Traditionelle Ersparnisse verlieren an Kaufkraft

Nehmen wir ein Beispiel. Wenn man heute 500 € pro Monat oder 6.000 € pro Jahr auf ein Sparbuch legt, erhält man 0,5 % brutto, also 30 €. Die Inflation, gemessen am allgemeinen Preisanstieg, wird in Europa im Jahr 2021 voraussichtlich bei rund 3 % liegen. Dieses Maß ist alles andere als zuverlässig, da es zur Berechnung der realen Rendite herangezogen wird, bei der der inflationsbedingte Kaufkraftverlust berücksichtigt wird. Für ein Sparbuch könnte die Rendite am Jahresende also negativ sein, etwa -2,5 %. Ein Netto-Kaufkraftverlust, mit anderen Worten. Die Renditen traditioneller Sparpläne variieren zwischen 0,5 % und 1 % mit Einzahlungsgrenzen. Das Zurücklegen von Geld auf ein herkömmliches Sparkonto ist daher vielleicht keine sehr effektive Art, für die Zukunft zu sparen.

Was Investitionen in den Aktienmarkt und in Immobilien betrifft, so sind sie in der Minderheit. Viele Menschen sind sehr vorsichtige Sparer, die einen großen Teil ihrer Ersparnisse in risikofreie Anlagen stecken. Das Problem ist, dass nicht riskante Anlagen keinen ausreichenden Schutz gegen den Kaufkraftverlust des Euro bieten. Der jüngste Anstieg der Verbraucherpreise im Jahr 2021 ist auf den Rückgang der Kaufkraft des Euro zurückzuführen. Um die Konjunkturprogramme in Europa zu finanzieren, wurde eine Fülle neuer Euro geschaffen, was die im Umlauf befindlichen Euro, auch die auf unseren Sparkonten, einfach entwertet hat.

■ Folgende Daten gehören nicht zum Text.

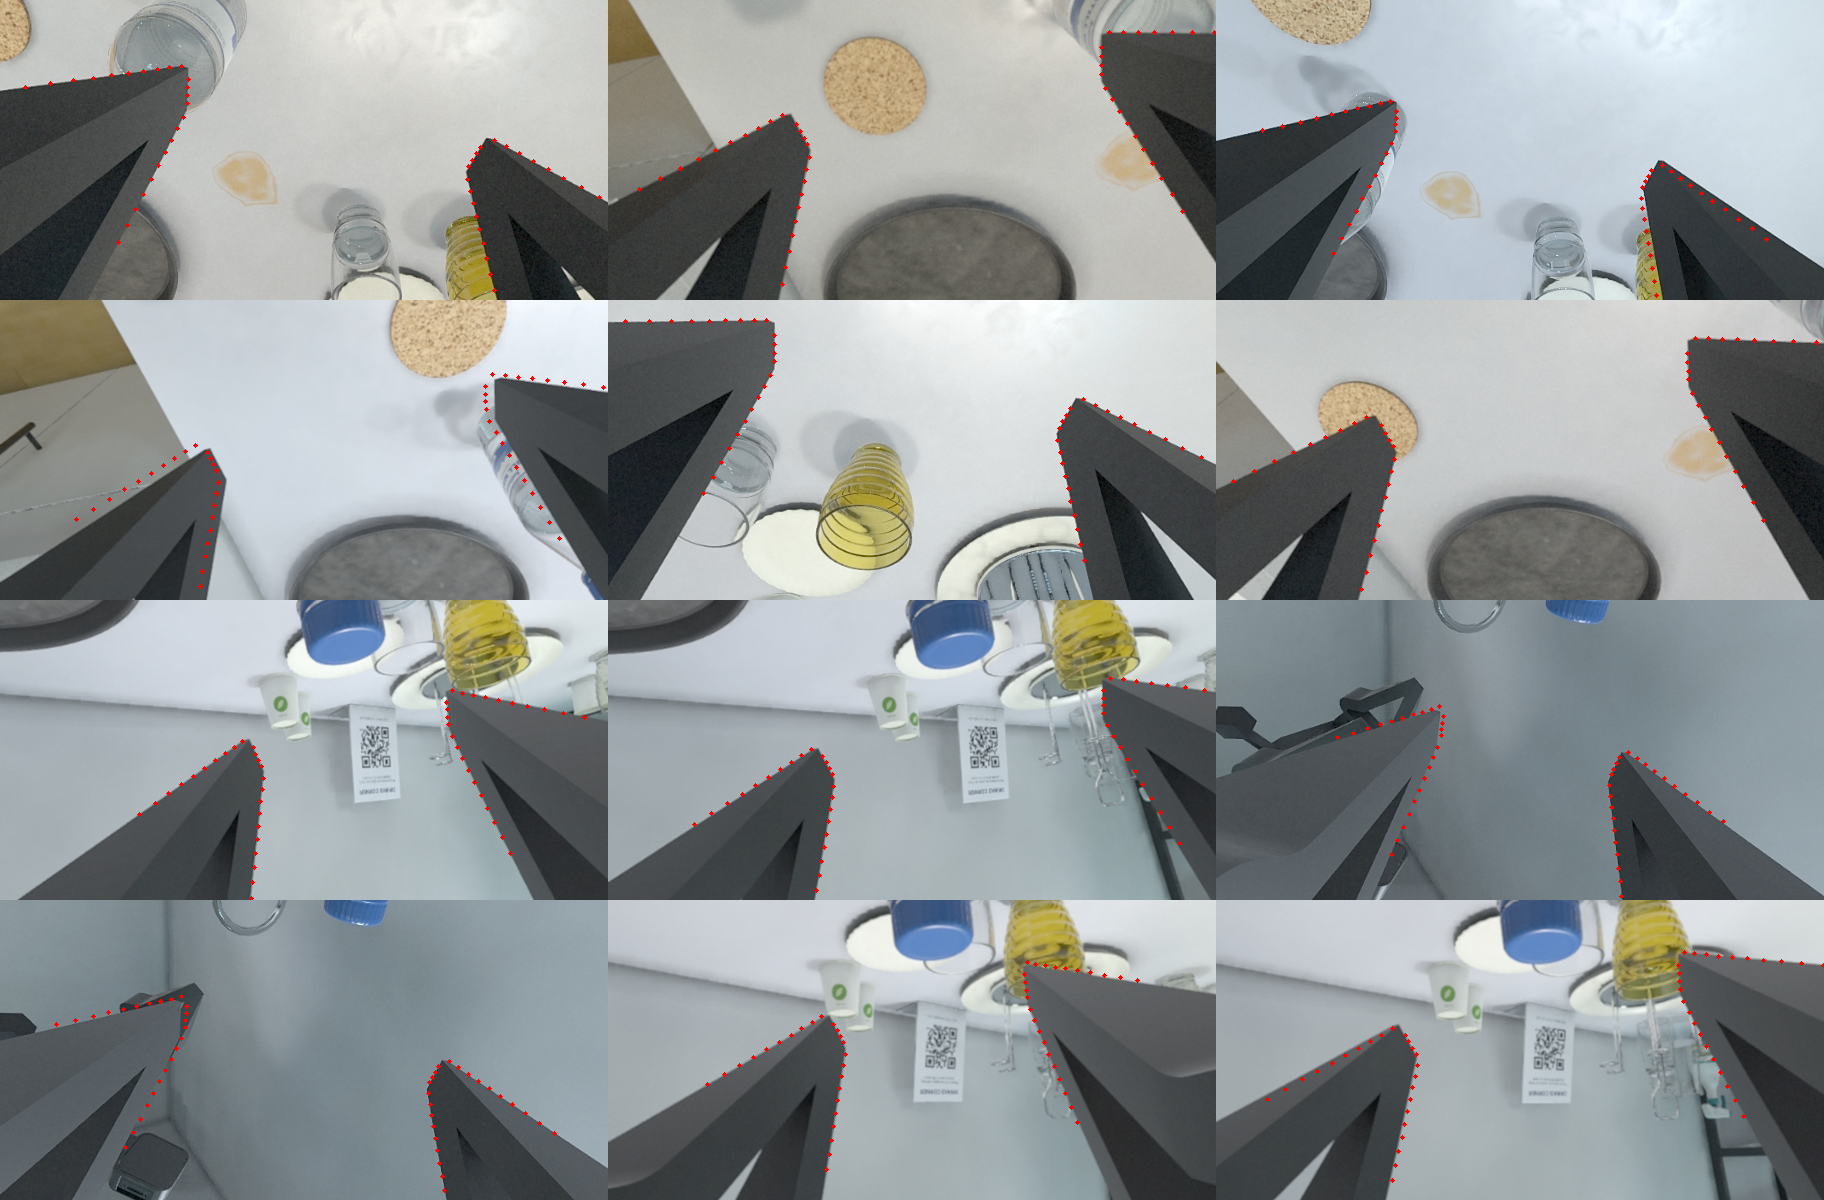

Um dieses Phänomen zu erklären, ohne ins Detail zu gehen, hat die Europäische Zentralbank, die für das Inverkehrbringen des Euro zuständig ist, die Menge des Euro allein im Jahr 2020 fast verdoppelt. Diese starke Zunahme der Euro-Menge – die außerhalb der Finanzwelt kaum bekannt ist – hat zu einem Wertverlust des Euro geführt. Tatsächlich haben 1.000 € an Ersparnissen bei einer Gesamtsumme von 4.000 Mrd. € im Umlauf nicht den gleichen Wert wie 1.000 € an Ersparnissen bei 8.000 Mrd. €. Das ist die Situation, in der wir uns heute befinden. Es findet eine Verwässerung unseres Euros statt, und die Preise von Konsumgütern sowie die Werte anderer Investitionen wie Immobilien steigen gegenüber unserem verwässerten Euro. Diese Situation ist vergleichbar mit dem Einfüllen von Wasser in eine Weinflasche, um die Menge eines großen Jahrgangs zu erhöhen, was die Qualität des Weins beeinträchtigt.

Was wäre, wenn es eine andere Sparmöglichkeit gäbe? Ein Plan B, um sich vor der Inflation zu schützen, ohne ein bewährter Börsenhändler oder ein Immobilienmagnat zu werden?

Bitcoin, das neue Sparkonto?

Bitcoin ist bekannt für seine kometenhaften Kursanstiege und historischen Abstürze, wie z. B. als er an einem Tag um 40 % fiel. Diese Volatilität ist beängstigend und gibt Anlass zu allerlei anklagenden Narrativen rund um die Kryptowährung:

„Bitcoin ist wertlos“

„Bitcoin wird manipuliert

„Bitcoin ist nicht stabil genug, um eine Währung zu sein“

Es stimmt, dass der Preis von Bitcoin mit großen Amplituden schwankt, was ihn kurzfristig, d. h. über einen Zeitraum von nur wenigen Monaten, zu einer äußerst riskanten Anlage macht. Außerdem wird bitcoin von keinem Unternehmen, Staat oder Rohstoff unterstützt. Bitcoin ist weder als gesetzliches Zahlungsmittel reguliert, noch bietet er eine Rendite, wie sie der Staat bei den bereits erwähnten Sparkonten garantiert. Und doch wird der Bitcoin als interessanter neuer Sparplan in einer langfristigen Perspektive positioniert.